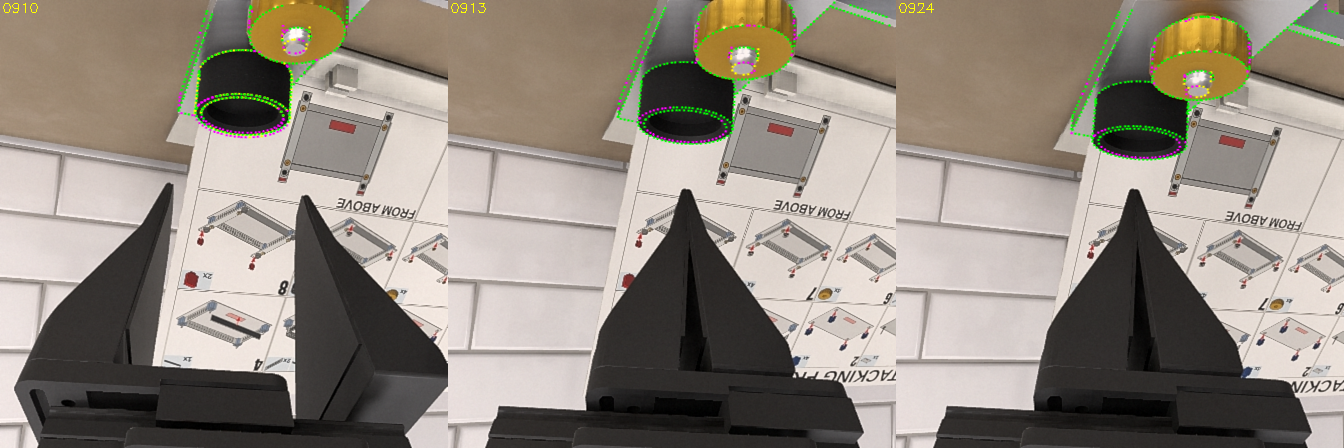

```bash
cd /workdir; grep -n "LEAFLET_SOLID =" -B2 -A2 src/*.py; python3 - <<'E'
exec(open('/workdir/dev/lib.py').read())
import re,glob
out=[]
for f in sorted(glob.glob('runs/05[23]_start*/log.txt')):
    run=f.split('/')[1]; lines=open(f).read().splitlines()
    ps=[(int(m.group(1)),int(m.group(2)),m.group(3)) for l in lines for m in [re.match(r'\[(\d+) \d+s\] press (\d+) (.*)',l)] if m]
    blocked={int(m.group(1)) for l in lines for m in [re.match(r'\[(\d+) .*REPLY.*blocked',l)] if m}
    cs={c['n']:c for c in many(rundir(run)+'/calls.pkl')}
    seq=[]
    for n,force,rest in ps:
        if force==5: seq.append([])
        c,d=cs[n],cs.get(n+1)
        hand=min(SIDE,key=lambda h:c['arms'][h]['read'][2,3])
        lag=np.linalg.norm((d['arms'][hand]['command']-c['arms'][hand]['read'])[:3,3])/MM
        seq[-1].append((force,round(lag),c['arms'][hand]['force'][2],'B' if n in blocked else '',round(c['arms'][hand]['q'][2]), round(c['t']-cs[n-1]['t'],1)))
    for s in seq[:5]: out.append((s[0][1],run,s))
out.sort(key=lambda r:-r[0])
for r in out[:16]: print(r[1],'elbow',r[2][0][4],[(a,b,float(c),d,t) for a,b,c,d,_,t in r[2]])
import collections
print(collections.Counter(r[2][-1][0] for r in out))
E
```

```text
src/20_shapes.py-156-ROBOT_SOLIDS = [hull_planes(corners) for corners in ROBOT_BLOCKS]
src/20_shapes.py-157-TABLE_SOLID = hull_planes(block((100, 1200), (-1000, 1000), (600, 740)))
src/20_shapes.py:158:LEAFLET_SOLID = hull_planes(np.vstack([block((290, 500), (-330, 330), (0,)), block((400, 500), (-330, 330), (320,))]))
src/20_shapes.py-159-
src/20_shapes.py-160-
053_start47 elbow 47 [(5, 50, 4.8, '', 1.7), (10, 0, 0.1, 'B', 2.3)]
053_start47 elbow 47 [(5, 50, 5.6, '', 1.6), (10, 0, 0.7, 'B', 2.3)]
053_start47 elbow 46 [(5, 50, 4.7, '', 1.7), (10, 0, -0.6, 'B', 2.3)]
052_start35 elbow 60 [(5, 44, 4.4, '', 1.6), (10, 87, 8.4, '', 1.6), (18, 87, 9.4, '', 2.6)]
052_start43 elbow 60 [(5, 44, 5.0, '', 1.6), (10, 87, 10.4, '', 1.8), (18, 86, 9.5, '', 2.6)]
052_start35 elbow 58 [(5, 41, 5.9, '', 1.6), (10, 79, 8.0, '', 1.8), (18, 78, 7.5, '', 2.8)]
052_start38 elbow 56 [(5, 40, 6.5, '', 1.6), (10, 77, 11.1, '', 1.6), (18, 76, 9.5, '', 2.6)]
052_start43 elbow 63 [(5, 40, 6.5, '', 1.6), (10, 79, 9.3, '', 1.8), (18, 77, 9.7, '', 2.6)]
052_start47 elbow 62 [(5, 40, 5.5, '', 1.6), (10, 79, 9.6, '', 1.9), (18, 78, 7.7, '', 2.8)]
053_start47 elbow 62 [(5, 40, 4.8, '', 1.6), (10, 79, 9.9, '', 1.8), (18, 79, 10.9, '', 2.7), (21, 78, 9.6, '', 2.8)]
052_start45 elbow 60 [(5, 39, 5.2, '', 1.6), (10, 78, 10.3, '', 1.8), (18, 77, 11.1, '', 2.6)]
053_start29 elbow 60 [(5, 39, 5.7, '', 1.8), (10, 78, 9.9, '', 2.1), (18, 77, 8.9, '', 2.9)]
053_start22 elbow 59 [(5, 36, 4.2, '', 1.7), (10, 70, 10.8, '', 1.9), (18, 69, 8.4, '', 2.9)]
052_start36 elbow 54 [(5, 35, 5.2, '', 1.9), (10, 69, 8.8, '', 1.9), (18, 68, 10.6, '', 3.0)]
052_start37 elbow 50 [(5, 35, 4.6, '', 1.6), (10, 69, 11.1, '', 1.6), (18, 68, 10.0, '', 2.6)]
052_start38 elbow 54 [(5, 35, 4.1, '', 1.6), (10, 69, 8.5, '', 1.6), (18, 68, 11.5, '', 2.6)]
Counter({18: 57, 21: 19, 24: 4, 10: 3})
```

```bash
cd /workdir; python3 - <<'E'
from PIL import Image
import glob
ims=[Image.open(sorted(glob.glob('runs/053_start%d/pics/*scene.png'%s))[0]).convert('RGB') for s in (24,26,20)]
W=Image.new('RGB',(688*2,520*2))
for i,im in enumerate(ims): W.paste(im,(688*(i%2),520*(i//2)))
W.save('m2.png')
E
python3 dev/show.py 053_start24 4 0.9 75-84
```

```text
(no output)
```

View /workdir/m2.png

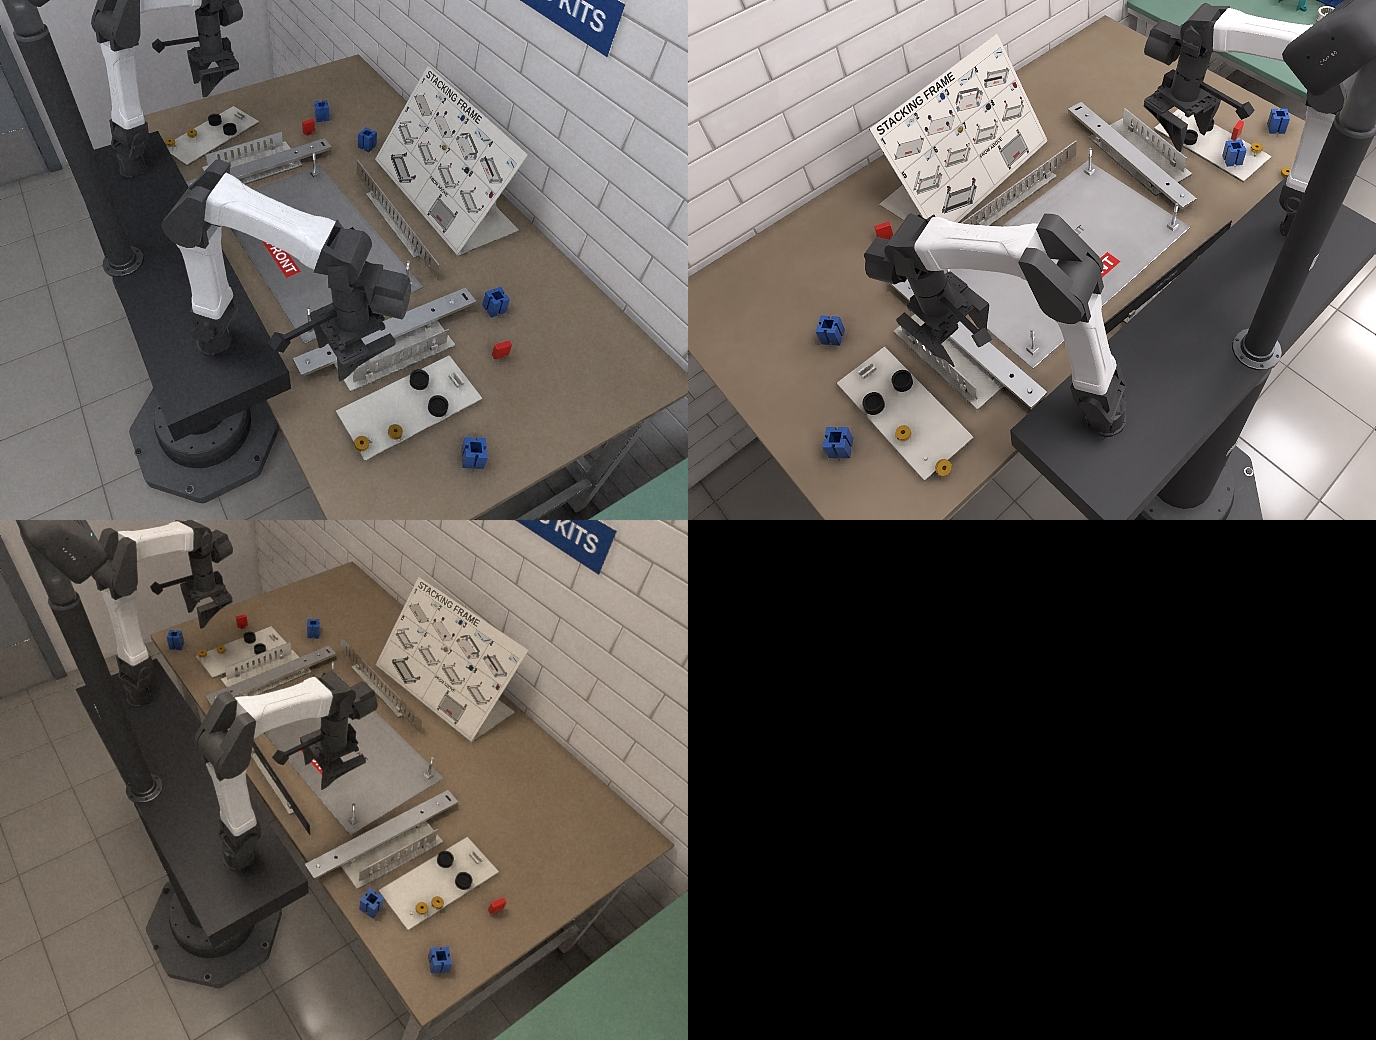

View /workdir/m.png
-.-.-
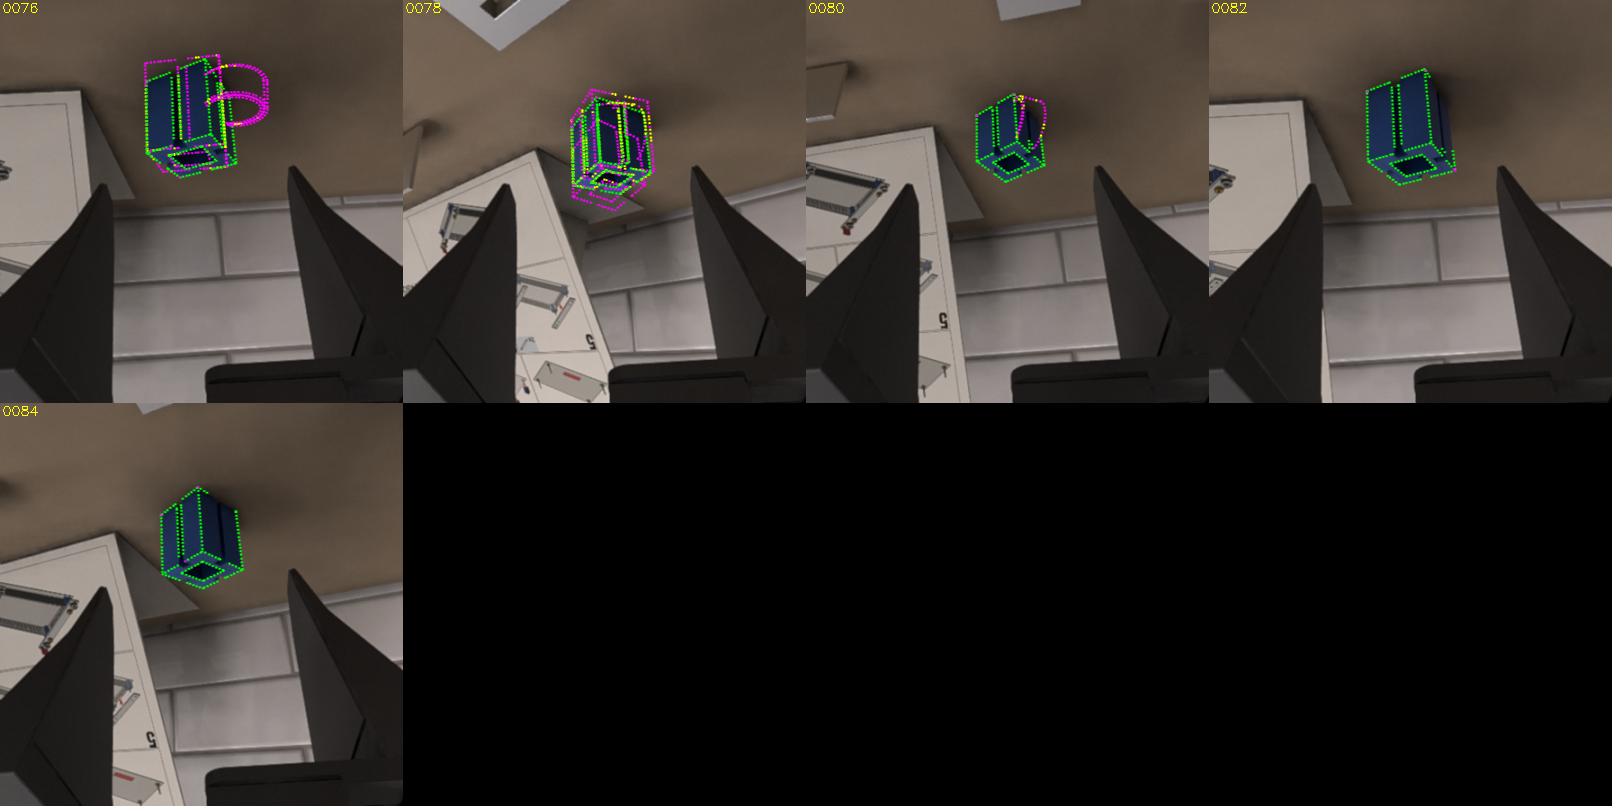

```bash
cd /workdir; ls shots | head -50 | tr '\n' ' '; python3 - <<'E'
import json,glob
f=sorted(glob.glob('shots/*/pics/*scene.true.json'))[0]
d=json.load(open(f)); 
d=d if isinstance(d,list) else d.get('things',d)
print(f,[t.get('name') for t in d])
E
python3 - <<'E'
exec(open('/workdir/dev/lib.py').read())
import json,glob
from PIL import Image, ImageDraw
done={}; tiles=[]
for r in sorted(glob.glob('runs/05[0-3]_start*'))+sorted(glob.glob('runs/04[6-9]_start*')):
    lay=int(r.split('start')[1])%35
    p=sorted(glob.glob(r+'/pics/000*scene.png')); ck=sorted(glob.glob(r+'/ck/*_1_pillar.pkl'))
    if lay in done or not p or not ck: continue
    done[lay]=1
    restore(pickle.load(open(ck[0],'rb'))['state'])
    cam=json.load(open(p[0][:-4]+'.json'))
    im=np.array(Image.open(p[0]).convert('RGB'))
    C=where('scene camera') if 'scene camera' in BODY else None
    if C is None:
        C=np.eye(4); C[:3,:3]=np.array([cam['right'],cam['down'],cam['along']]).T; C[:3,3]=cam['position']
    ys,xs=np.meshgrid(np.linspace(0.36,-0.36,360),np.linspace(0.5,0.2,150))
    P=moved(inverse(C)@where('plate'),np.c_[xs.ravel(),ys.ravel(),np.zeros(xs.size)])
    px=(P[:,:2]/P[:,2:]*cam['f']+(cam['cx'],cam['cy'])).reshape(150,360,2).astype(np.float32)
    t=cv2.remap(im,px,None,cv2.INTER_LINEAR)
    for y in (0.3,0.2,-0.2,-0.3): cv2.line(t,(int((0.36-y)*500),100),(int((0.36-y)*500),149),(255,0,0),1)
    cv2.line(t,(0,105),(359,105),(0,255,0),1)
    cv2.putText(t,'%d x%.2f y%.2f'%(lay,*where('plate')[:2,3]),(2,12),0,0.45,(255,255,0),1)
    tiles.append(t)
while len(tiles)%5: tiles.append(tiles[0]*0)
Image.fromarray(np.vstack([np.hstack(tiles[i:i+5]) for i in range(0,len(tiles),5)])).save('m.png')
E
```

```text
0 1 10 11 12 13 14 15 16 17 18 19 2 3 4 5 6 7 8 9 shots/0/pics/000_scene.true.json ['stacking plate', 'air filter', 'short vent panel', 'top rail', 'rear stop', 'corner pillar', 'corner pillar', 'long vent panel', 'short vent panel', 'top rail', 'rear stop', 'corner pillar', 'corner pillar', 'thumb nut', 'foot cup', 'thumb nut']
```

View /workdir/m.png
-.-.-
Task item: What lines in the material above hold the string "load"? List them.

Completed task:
d=json.load(open(f)); 
    restore(pickle.load(open(ck[0],'rb'))['state'])
    cam=json.load(open(p[0][:-4]+'.json'))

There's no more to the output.